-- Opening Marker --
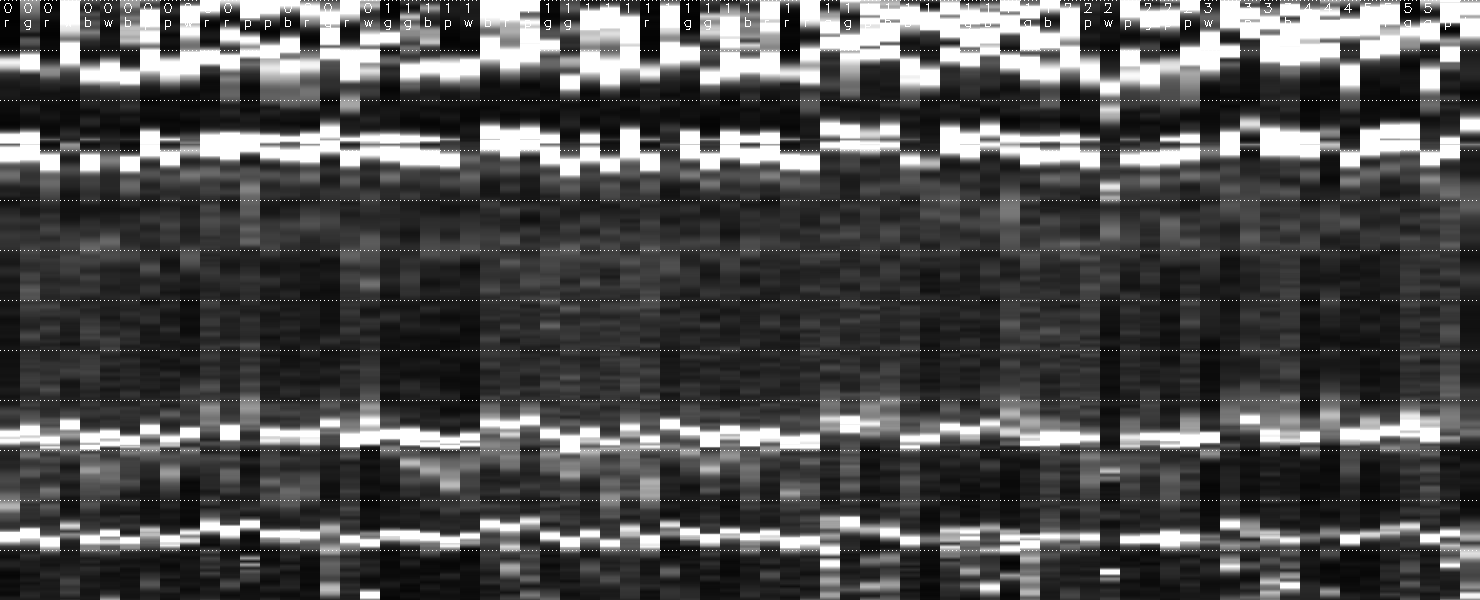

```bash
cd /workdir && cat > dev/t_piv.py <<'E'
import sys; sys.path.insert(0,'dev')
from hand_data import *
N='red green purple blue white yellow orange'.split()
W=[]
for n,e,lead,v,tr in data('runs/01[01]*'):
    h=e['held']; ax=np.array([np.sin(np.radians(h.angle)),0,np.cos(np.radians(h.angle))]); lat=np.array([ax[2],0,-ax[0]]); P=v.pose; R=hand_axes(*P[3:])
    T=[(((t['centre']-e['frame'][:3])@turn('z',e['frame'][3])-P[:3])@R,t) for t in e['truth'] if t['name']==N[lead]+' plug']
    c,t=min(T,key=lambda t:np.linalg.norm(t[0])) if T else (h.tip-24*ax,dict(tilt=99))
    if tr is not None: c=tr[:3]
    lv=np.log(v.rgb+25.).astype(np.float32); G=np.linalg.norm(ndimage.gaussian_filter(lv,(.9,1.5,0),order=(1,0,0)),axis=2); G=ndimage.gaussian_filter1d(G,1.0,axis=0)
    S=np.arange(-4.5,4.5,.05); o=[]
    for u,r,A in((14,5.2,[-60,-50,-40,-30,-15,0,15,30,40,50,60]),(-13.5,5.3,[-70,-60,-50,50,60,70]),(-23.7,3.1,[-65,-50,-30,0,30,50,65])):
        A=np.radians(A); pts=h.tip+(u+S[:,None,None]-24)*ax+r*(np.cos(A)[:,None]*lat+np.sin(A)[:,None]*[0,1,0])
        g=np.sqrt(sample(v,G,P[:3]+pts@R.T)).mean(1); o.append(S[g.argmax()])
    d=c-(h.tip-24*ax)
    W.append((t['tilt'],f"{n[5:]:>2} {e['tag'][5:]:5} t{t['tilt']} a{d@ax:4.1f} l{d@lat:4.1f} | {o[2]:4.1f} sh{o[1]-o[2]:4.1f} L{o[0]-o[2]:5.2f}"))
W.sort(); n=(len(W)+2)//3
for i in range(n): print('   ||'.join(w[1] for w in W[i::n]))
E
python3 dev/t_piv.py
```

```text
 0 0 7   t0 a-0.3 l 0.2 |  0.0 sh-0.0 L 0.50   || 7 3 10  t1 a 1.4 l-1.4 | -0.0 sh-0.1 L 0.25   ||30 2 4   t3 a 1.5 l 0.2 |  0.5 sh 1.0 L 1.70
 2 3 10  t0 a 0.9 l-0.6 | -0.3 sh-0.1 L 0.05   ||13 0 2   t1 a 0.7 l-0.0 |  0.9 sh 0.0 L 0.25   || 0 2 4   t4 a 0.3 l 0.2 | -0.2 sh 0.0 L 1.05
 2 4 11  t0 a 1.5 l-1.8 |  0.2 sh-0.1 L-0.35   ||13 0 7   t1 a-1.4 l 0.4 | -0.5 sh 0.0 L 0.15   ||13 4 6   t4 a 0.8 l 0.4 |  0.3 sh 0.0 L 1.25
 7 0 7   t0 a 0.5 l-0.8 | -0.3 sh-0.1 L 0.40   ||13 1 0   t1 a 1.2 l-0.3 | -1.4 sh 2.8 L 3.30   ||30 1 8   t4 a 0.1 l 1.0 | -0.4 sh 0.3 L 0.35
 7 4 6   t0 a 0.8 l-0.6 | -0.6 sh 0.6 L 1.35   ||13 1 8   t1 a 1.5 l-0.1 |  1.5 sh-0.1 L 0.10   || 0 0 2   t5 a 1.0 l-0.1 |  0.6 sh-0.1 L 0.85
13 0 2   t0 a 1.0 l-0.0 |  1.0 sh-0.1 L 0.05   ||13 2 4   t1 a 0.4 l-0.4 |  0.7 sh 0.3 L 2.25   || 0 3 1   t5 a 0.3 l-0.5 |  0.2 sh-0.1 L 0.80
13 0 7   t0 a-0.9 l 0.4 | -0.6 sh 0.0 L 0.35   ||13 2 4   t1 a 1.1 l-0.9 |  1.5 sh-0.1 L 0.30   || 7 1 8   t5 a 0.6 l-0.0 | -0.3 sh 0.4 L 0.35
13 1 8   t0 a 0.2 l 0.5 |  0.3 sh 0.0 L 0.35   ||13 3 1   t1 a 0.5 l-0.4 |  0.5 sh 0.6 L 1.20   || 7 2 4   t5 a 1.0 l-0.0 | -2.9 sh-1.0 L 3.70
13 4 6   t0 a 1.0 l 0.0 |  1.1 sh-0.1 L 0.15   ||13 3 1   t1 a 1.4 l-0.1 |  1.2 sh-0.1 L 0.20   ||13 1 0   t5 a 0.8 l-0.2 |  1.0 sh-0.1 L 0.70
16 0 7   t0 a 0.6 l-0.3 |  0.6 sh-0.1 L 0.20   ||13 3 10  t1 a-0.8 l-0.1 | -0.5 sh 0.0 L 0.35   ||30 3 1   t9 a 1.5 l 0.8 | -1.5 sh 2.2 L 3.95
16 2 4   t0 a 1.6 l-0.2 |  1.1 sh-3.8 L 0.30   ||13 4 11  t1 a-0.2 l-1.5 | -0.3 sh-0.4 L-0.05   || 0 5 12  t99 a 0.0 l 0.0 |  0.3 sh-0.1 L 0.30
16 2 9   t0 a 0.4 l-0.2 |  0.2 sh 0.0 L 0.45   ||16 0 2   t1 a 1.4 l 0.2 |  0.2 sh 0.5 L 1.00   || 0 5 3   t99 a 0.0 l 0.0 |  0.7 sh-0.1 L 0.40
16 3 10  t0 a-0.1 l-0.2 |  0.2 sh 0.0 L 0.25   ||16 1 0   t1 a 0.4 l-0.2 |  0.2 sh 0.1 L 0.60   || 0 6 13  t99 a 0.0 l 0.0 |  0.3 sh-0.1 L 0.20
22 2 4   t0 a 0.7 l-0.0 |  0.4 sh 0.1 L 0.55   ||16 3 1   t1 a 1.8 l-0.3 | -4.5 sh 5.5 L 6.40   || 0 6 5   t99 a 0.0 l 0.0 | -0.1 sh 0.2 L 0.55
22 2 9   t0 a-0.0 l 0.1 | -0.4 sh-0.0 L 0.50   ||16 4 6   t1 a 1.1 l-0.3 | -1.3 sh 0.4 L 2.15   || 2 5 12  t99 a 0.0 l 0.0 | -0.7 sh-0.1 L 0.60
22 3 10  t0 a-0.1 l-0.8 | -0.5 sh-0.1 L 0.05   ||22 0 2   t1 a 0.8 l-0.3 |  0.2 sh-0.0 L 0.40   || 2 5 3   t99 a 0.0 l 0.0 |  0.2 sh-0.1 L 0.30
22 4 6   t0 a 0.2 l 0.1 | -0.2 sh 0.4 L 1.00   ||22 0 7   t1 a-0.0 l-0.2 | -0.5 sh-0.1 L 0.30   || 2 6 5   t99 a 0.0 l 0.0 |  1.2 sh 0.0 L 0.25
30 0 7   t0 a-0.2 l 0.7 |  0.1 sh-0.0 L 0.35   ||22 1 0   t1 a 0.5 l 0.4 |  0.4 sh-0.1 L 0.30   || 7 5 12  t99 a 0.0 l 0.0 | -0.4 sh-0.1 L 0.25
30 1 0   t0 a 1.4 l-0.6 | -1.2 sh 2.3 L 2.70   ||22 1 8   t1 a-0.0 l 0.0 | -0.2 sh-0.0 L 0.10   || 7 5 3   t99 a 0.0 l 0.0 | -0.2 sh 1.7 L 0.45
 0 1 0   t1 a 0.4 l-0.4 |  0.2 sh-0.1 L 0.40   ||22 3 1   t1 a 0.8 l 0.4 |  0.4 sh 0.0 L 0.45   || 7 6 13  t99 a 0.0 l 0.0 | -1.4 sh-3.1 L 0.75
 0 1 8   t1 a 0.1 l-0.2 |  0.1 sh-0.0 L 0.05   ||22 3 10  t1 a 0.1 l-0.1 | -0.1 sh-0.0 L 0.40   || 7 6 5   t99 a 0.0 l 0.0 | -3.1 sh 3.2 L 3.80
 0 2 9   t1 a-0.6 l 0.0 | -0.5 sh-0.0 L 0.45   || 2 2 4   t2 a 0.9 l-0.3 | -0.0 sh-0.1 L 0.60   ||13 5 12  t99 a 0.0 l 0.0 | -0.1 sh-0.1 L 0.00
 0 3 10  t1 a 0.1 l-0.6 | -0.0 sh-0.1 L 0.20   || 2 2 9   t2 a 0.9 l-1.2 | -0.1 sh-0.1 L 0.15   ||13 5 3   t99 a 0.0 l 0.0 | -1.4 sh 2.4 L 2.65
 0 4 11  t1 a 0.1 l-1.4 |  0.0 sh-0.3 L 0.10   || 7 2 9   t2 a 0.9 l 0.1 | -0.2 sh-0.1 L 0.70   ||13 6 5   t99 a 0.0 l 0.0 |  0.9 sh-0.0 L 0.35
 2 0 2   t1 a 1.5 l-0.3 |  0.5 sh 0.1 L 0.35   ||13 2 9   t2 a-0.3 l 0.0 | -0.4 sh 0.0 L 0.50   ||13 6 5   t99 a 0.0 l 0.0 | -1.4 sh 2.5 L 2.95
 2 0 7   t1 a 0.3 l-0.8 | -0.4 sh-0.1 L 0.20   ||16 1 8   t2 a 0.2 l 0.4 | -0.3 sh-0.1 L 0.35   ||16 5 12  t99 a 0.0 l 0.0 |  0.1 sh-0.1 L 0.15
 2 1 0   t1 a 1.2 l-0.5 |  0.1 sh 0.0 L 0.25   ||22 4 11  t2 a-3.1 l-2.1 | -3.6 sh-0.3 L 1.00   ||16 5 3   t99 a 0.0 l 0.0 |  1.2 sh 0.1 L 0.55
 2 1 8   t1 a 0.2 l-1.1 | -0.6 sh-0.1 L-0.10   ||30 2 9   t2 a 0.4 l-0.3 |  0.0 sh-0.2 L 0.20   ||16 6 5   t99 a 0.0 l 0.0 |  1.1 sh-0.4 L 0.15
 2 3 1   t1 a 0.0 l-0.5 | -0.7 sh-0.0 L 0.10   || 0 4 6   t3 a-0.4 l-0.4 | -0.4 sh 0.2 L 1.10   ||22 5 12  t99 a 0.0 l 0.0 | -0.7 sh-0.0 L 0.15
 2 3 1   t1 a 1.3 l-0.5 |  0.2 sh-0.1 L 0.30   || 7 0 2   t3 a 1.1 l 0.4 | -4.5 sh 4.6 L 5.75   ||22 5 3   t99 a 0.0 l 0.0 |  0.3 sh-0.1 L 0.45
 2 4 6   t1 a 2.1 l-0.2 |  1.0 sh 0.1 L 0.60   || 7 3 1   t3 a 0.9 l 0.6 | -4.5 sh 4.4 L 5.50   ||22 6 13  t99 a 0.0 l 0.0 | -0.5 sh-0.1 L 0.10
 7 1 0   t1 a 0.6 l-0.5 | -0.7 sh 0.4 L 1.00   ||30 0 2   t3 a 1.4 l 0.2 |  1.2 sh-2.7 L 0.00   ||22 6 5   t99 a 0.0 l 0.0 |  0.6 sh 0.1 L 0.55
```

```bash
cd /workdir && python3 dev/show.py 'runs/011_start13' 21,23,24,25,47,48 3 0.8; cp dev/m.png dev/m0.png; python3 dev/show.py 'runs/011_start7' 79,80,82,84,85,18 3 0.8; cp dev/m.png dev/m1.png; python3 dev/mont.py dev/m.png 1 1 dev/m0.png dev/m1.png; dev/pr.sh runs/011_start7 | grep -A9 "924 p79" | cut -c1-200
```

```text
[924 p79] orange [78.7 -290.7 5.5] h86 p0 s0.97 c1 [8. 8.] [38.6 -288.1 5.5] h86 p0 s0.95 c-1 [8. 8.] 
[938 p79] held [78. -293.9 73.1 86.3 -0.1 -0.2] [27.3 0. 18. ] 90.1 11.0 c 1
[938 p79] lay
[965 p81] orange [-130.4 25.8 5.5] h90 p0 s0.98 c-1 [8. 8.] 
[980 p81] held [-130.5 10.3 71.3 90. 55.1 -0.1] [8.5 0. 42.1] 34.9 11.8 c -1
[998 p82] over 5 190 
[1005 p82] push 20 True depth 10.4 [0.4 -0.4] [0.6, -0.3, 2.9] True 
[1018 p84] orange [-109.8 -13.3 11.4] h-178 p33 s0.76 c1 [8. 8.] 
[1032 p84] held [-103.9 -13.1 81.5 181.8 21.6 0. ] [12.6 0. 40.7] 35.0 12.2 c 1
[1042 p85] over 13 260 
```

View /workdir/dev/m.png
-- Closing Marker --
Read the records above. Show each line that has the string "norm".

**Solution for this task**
    c,t=min(T,key=lambda t:np.linalg.norm(t[0])) if T else (h.tip-24*ax,dict(tilt=99))
    lv=np.log(v.rgb+25.).astype(np.float32); G=np.linalg.norm(ndimage.gaussian_filter(lv,(.9,1.5,0),order=(1,0,0)),axis=2); G=ndimage.gaussian_filter1d(G,1.0,axis=0)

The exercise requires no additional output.